Pocas veces uno se encuentra con un lugar que logra ser consistentemente decepcionante, pero este establecimiento lo consigue con notable precisión. Tras tres visitas, queda claro que no se trata de un mal día, sino de una preocupante falta de profesionalismo.
En cada ocasión, el patrón fue el mismo: indiferencia absoluta hacia el cliente. Llegar primero no significa nada aquí; otros comensales son atendidos antes sin el menor reparo, mientras uno permanece invisible. Intentar solicitar atención resulta inútil, como si el concepto de servicio fuera completamente ajeno al personal.
En una de las visitas, con el local prácticamente vacío, la atención fue fría y forzada, como si atender fuese una molestia. En otra, el escenario fue aún más surrealista: discusiones internas, conversaciones interminables y un desinterés tan marcado que un empleado simplemente decidió retirarse a la cocina sin tomar mi pedido.

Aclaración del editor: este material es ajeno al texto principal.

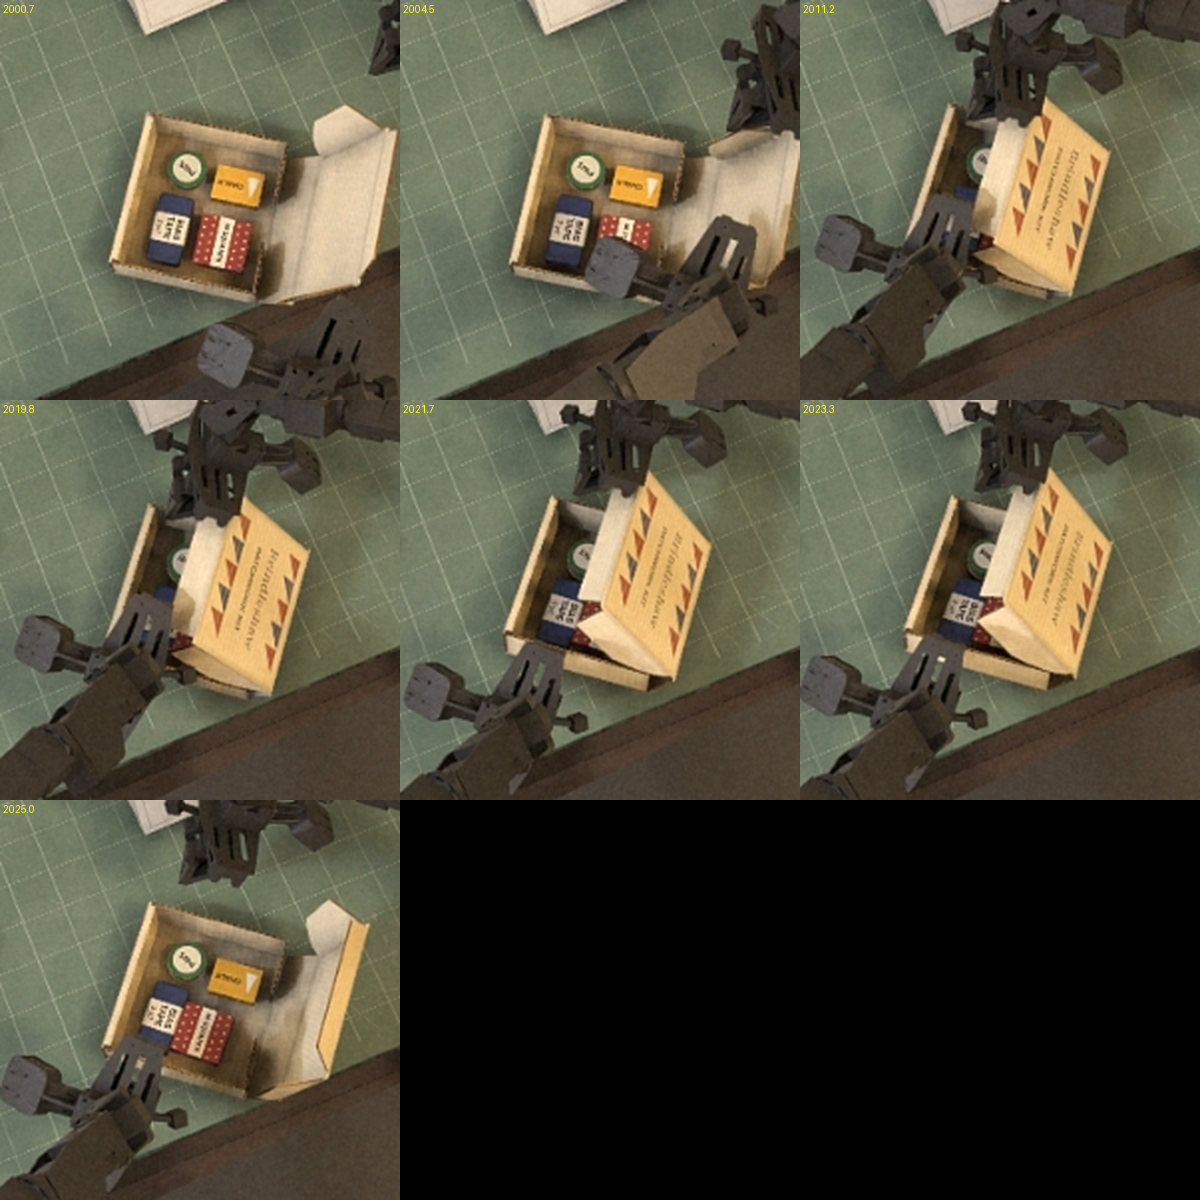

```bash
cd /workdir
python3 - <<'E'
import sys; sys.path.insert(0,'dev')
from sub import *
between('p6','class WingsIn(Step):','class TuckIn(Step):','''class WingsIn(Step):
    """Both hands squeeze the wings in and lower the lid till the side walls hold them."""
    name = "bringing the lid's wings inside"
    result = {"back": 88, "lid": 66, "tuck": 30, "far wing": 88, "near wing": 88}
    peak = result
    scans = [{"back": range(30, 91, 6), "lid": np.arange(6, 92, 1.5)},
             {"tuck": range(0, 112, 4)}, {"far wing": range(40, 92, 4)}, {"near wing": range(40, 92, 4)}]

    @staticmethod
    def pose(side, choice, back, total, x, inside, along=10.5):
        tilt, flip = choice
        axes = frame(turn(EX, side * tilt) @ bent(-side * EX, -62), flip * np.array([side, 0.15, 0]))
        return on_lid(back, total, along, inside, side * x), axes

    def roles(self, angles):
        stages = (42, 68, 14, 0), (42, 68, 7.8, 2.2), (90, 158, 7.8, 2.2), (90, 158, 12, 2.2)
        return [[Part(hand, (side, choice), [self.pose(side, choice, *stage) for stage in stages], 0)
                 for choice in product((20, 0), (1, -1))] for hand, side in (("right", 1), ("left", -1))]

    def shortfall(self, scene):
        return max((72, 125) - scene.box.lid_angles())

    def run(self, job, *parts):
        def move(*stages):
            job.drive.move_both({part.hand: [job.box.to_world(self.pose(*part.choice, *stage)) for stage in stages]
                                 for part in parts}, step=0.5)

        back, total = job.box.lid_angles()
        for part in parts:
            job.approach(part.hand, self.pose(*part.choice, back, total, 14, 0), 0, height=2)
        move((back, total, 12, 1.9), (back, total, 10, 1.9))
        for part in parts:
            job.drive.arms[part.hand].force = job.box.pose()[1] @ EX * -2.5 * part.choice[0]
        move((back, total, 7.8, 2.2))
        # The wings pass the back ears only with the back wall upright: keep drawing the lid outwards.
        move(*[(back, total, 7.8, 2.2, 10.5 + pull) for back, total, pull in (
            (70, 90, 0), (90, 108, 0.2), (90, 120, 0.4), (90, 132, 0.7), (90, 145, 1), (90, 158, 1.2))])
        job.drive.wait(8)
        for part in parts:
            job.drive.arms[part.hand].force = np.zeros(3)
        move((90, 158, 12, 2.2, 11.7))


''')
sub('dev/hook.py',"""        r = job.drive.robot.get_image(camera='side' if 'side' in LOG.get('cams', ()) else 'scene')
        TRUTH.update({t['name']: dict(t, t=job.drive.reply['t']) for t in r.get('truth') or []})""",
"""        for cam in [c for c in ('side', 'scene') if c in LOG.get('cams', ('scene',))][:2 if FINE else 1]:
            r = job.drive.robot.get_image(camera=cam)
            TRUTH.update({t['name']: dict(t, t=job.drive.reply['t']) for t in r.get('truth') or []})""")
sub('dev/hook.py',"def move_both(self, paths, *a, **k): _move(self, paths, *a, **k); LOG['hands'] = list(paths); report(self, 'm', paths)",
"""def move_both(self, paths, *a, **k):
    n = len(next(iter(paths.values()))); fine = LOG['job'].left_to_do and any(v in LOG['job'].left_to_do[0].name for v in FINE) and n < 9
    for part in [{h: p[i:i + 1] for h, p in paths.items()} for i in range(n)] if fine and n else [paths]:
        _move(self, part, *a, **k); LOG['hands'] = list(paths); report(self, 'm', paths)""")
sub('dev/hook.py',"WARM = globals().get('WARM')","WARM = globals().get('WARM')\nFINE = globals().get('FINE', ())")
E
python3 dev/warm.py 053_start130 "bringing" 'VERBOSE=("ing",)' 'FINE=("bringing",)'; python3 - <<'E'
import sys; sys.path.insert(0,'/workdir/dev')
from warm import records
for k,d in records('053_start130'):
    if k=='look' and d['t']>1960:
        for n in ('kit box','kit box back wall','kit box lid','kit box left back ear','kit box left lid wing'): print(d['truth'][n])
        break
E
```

Es casi irónico que la comida sea aceptable, incluso buena y los precios accesibles, porque eso solo resalta aún más el desperdicio de potencial. Ningún platillo logra compensar la sensación de ser ignorado deliberadamente.
Un lugar que confunde informalidad con negligencia. Difícilmente se puede recomendar una experiencia donde el cliente parece ser lo menos importante.